Katt Williams Scorches the Earth and Every Comedian on It

Vulture Magazine

By Craig Jenkins and Hershal Pandya

Remember The Last Dance? The must-watch documentary event of early 2020 in which Michael Jordan, reflecting on his final NBA championship campaign and legacy, captivated the world by finally cutting loose on his former teammates, rivals, and the headlines that dogged him throughout his career? Well, imagine if The Last Dance consisted solely of one long interview, switched focus from basketball to stand-up, and swapped out Jordan for comedy legend Katt Williams.

On January 3, the internet was stopped in its tracks by precisely this as Williams sat down for a nearly three-hour tour-de-force interview with ESPN First Take correspondent Shannon Sharpe on his podcast, Club Shay Shay. “The reason I had to come is because you’ve made a safe place for the truth to be told,” Williams said at the top of the interview. “And I have watched all of these lowbrow comedians come here and disrespect you in your face and tell you straight-up lies.” Was he there to “set the record straight”? Sharpe asked in reply. Apparently so.

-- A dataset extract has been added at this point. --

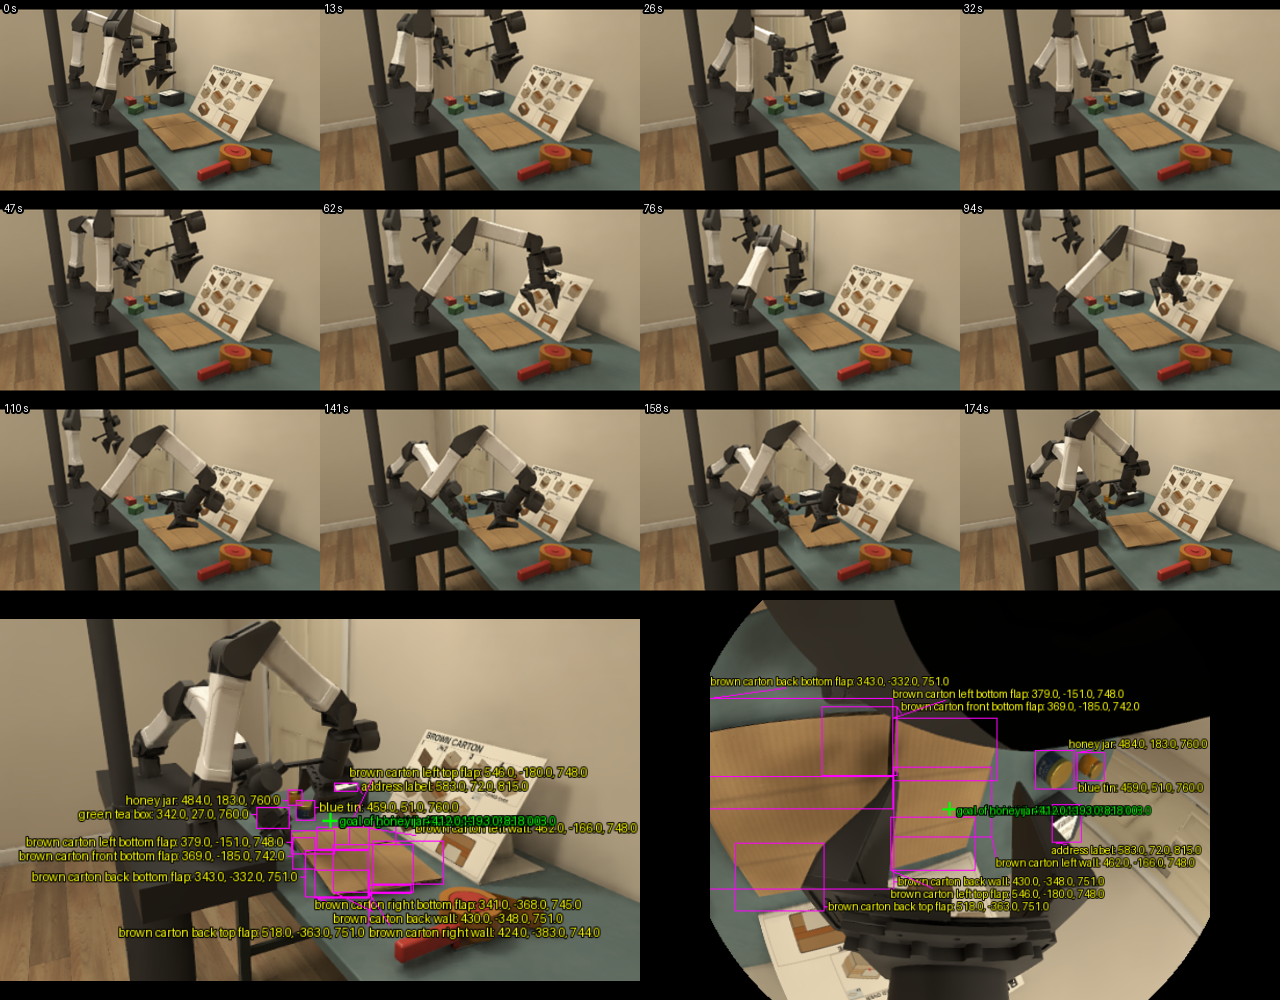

Over the course of the interview, Williams makes outrageous claims (he said Harvey Weinstein offered to “suck my penis in front of all my people at my agency”); airs personal grievances with a half-dozen or so comedians, such as Cedric the Entertainer (who allegedly stole one of his jokes) and Michael Blackson (a comedian who doesn’t get “booed enough”); goes deep on the production of Friday After Next; and dismisses rumors about his personal life. He may not always be the most reliable narrator, and there are moments — like when he refers to Kim Kardashian as a “whore” or fixates too much on which male comedians have worn dresses in movies — that will raise eyebrows. But this is very much a strap-in-and-enjoy-the-ride situation.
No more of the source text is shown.